Right, the problem you've reported first had a similar origins. I'm starting to
think that probably using _bt_readpage just like that is not exactly right
thing to do, since the correct element is already found and there is no need to
check if tuples are matching after one step back. I'll try to avoid it in the
next version of patch.

I was wondering about something else: don't we also have another problem with
updating this current index tuple by skipping before calling
btgettuple/_bt_next? I see there's some code in btgettuple to kill dead tuples
when scan->kill_prior_tuple is true. I'm not too familiar with the concept of
killing dead tuples while doing index scans, but by looking at the code it
seems to be possible that btgettuple returns a tuple, caller processes it and
sets kill_prior_tuple to true in order to have it killed. However, then the
skip scan kicks in, which sets the current tuple to a completely different
tuple. Then, on the next call of btgettuple, the wrong tuple gets killed. Is my
reasoning correct here or am I missing something?

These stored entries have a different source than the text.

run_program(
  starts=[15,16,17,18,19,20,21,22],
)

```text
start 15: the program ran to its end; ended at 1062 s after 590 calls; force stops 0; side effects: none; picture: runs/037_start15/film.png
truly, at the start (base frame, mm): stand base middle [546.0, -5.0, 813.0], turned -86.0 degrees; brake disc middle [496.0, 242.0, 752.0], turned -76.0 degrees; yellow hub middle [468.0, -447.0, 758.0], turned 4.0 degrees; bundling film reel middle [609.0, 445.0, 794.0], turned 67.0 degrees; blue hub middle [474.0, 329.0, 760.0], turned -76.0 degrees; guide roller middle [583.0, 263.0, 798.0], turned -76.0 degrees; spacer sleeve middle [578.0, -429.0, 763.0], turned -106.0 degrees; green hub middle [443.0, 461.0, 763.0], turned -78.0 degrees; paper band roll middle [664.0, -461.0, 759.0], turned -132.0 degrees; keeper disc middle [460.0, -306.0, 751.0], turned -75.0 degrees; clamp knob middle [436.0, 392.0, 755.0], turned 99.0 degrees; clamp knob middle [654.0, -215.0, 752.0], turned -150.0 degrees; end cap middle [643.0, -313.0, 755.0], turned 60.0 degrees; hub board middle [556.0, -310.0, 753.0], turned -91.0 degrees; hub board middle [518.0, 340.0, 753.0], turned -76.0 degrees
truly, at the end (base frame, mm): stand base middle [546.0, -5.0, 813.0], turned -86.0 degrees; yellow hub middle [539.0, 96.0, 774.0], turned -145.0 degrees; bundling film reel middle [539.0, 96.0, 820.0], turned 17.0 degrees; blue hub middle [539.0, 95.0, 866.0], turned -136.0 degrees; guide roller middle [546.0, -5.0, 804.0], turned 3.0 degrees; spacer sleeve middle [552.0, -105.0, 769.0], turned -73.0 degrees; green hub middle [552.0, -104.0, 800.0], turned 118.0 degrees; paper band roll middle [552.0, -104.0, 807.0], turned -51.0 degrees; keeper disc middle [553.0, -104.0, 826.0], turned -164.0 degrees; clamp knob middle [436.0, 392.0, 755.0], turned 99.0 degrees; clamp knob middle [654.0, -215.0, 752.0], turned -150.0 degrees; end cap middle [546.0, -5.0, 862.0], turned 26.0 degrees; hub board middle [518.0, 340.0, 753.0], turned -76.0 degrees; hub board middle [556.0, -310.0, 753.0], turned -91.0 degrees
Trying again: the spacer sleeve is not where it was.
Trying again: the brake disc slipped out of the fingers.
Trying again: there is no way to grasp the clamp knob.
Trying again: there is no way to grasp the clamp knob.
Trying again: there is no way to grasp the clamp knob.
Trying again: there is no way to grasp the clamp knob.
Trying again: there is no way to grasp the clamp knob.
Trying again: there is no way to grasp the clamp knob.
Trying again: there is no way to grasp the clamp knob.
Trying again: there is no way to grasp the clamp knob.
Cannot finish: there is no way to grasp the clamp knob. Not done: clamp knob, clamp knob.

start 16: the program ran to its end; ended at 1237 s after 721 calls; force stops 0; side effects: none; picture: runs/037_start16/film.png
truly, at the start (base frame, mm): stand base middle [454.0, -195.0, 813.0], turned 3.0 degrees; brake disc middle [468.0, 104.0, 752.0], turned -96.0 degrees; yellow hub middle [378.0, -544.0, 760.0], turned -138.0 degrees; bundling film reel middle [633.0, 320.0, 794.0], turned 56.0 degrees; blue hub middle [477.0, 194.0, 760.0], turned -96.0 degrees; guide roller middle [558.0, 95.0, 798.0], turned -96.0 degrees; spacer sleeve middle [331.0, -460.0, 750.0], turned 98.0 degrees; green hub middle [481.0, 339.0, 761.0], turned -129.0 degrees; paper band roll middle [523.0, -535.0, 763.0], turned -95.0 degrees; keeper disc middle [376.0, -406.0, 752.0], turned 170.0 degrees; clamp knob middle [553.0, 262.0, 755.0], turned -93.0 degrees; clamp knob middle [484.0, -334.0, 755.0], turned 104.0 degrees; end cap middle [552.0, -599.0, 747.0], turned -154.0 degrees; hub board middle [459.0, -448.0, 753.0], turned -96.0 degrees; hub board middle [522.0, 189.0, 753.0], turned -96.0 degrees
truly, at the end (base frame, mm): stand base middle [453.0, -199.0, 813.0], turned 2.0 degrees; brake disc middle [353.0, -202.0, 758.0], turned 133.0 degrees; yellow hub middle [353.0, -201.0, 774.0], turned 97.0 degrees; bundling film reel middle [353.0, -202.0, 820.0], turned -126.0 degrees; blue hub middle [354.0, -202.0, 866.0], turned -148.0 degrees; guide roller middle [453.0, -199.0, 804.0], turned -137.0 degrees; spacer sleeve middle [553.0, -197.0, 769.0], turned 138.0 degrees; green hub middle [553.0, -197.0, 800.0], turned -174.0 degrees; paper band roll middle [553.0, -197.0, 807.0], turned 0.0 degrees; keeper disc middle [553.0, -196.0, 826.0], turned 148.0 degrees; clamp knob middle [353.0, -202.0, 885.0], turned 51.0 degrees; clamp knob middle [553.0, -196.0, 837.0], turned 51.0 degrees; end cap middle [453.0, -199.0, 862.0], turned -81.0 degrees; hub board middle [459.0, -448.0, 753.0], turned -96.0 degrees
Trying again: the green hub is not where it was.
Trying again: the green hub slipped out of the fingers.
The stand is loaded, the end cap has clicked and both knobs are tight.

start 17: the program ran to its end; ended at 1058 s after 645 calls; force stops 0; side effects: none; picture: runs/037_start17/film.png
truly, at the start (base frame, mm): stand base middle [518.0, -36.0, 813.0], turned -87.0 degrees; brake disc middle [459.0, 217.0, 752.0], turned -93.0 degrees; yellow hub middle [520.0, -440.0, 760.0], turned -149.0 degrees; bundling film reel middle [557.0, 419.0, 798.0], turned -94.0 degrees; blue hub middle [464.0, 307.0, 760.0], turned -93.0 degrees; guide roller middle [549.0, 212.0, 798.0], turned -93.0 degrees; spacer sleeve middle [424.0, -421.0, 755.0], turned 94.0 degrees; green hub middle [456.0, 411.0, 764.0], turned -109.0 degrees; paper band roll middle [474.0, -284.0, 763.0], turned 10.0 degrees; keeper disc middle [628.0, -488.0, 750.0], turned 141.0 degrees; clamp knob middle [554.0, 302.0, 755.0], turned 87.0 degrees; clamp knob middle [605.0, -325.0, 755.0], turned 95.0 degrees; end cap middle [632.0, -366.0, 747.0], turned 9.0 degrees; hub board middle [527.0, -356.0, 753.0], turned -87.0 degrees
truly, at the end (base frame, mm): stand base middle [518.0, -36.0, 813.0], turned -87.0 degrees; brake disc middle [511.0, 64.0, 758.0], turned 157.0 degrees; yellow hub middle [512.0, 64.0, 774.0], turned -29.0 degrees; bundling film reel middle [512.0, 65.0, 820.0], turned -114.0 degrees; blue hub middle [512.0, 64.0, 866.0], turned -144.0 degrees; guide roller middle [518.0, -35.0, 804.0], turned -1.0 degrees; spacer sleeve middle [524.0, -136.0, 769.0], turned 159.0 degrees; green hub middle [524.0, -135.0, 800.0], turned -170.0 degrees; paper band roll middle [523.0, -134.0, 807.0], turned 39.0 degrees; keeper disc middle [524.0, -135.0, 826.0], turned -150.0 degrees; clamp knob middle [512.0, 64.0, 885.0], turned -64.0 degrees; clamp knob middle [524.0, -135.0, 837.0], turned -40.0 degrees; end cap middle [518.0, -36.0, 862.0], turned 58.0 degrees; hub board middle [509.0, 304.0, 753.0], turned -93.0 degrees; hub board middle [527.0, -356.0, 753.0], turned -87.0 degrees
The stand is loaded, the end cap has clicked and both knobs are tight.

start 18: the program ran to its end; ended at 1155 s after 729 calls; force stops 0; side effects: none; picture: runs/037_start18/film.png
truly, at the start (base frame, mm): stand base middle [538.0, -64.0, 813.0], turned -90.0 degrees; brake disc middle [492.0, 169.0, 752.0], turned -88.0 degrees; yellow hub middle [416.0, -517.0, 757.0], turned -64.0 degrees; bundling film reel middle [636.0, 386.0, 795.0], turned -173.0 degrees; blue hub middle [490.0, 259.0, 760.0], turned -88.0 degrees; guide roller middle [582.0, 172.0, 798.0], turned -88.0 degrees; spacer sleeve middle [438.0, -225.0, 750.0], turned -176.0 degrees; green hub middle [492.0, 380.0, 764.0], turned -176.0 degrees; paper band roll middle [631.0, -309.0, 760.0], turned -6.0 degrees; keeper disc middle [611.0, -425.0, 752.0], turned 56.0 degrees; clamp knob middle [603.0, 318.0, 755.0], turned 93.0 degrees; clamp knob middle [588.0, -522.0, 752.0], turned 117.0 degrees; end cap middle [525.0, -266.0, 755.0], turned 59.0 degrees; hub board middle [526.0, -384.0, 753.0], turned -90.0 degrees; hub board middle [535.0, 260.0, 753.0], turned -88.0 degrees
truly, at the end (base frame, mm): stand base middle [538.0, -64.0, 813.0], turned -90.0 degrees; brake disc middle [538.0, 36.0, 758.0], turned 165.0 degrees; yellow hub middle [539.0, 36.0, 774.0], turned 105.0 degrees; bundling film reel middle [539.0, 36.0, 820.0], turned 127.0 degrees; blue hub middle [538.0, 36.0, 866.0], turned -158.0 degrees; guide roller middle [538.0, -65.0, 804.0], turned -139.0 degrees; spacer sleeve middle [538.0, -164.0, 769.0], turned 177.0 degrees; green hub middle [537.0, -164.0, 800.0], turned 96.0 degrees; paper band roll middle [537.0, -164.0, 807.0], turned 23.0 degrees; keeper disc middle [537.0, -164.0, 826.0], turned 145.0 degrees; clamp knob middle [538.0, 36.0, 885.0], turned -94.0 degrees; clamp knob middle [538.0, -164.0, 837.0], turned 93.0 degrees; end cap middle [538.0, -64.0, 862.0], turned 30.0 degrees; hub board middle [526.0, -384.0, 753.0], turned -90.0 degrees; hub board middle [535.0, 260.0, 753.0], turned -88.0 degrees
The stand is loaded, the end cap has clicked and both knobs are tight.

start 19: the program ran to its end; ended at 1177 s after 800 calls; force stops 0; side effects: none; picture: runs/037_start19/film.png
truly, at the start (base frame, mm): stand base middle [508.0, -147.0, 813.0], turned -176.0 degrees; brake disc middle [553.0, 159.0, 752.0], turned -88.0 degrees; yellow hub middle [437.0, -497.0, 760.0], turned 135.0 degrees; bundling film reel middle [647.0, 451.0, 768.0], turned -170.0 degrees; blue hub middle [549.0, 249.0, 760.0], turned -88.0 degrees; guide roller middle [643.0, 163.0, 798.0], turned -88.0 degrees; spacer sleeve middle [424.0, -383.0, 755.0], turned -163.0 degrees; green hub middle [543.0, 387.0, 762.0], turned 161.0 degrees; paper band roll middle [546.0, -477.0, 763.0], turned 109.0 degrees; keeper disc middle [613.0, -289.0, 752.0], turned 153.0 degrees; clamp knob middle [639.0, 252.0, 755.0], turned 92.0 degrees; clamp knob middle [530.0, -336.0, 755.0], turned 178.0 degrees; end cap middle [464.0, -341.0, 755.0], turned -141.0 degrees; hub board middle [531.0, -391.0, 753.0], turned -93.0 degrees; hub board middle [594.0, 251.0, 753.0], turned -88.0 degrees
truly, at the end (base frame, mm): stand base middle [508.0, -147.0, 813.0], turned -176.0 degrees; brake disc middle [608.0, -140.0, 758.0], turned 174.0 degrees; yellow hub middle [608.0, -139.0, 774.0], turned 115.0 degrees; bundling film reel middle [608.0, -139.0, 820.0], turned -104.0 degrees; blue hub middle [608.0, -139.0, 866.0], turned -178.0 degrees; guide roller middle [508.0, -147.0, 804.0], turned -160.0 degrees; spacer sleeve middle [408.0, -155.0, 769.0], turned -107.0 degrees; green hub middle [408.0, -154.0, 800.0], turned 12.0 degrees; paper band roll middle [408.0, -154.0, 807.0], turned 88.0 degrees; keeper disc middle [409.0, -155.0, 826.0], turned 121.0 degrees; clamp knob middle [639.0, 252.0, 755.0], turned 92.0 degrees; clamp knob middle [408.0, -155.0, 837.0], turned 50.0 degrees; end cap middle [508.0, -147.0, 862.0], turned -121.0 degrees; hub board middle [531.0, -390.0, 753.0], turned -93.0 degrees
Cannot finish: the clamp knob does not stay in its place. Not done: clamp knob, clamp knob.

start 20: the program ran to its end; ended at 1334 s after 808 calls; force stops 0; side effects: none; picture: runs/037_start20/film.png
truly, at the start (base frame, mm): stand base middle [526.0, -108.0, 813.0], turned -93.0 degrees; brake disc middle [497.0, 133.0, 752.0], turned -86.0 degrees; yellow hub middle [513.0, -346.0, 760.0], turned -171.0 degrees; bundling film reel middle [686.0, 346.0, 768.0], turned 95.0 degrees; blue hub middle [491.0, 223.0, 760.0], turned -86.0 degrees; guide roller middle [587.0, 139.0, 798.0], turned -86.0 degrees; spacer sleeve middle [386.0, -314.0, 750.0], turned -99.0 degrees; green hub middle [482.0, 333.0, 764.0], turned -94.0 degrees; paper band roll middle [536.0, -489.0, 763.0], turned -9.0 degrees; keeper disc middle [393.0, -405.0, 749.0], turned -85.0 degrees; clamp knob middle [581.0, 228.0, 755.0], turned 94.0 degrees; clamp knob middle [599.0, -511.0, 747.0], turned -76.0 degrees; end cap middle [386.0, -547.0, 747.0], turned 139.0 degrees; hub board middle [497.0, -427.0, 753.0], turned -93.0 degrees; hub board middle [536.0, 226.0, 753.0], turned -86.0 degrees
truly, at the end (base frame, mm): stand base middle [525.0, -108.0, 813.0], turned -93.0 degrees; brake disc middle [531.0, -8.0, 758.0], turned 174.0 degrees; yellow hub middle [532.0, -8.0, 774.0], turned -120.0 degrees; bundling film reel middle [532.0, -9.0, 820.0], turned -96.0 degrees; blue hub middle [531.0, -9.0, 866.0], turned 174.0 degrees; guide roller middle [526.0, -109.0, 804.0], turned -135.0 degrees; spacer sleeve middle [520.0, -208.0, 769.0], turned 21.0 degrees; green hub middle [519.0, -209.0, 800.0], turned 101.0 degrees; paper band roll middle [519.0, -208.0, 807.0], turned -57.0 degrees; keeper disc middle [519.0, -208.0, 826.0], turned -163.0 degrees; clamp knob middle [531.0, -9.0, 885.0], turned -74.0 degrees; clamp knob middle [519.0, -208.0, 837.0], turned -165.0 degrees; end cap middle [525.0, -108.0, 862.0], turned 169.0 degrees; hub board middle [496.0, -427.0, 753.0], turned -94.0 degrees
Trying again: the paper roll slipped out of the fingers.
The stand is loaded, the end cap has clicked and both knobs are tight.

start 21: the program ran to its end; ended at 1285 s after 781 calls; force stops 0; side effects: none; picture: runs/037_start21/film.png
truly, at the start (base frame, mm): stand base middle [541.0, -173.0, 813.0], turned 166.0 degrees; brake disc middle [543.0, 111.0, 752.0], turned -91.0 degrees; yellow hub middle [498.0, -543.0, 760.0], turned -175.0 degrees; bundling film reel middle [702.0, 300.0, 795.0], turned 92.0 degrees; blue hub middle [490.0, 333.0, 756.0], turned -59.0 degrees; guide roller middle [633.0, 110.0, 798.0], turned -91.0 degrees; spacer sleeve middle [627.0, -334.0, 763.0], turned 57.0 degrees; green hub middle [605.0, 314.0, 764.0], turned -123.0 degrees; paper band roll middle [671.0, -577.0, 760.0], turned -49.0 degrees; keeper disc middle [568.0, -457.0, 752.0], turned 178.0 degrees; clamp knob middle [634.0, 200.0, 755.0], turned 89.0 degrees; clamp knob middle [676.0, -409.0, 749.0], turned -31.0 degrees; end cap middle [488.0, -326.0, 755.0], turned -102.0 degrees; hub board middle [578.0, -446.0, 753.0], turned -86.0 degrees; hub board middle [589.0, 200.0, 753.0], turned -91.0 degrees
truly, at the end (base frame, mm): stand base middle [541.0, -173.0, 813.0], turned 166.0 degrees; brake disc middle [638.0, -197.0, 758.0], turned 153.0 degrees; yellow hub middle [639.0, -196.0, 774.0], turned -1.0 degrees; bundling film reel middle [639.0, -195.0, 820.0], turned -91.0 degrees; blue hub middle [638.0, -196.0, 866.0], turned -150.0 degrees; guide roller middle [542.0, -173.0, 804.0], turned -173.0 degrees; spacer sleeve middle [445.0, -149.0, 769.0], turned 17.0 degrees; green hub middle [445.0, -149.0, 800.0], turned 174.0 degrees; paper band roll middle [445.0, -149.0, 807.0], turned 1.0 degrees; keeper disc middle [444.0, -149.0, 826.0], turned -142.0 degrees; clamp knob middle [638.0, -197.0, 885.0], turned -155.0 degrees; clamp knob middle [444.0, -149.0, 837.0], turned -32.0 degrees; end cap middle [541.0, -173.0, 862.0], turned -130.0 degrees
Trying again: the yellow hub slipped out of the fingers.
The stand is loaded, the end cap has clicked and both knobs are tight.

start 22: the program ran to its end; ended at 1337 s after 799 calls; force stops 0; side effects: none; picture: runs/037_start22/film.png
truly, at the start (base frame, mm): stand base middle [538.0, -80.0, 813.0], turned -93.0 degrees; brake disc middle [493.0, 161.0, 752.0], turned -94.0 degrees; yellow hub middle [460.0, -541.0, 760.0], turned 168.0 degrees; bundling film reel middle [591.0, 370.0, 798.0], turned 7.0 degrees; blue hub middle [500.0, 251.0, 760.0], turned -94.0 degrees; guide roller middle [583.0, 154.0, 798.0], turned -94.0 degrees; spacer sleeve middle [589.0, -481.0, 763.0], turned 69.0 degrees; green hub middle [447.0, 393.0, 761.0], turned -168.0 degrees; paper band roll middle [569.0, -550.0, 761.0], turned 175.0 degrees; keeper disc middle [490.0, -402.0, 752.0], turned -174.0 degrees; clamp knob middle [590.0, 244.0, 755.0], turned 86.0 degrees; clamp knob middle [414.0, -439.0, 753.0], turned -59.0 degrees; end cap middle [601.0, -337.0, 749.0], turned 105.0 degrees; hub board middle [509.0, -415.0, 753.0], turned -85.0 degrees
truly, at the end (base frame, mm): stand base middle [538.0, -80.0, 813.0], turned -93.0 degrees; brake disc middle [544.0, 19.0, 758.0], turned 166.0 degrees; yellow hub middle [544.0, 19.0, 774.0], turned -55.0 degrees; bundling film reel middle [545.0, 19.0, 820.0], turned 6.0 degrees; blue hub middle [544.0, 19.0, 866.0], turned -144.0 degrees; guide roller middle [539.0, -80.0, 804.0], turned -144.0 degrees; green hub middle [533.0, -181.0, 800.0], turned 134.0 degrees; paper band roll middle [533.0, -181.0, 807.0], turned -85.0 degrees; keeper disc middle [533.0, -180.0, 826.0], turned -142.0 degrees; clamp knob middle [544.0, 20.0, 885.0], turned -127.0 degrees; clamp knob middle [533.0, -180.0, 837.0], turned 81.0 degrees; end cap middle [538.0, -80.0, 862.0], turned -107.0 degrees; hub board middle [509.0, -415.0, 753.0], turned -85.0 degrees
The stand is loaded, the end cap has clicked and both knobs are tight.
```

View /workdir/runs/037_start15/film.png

Need to check, but probably we can avoid that by setting kill_prior_tuple to
false in case of skip scan as in index_rescan.

On Sun, Jun 23, 2019 at 3:10 PM Tomas Vondra <tomas.von...@2ndquadrant.com> 
wrote:

I've done some initial review on v20 - just reading through the code, no
tests at this point. Here are my comments:

Thank you!

2) indices.sgml

The new section is somewhat unclear and difficult to understand, I think
it'd deserve a rewording. Also, I wonder if we really should link to the
wiki page about FSM problems. We have a couple of wiki links in the sgml
docs, but those seem more generic while this seems as a development page
that might disapper. But more importantly, that wiki page does not say
anything about "Loose Index scans" so is it even the right wiki page?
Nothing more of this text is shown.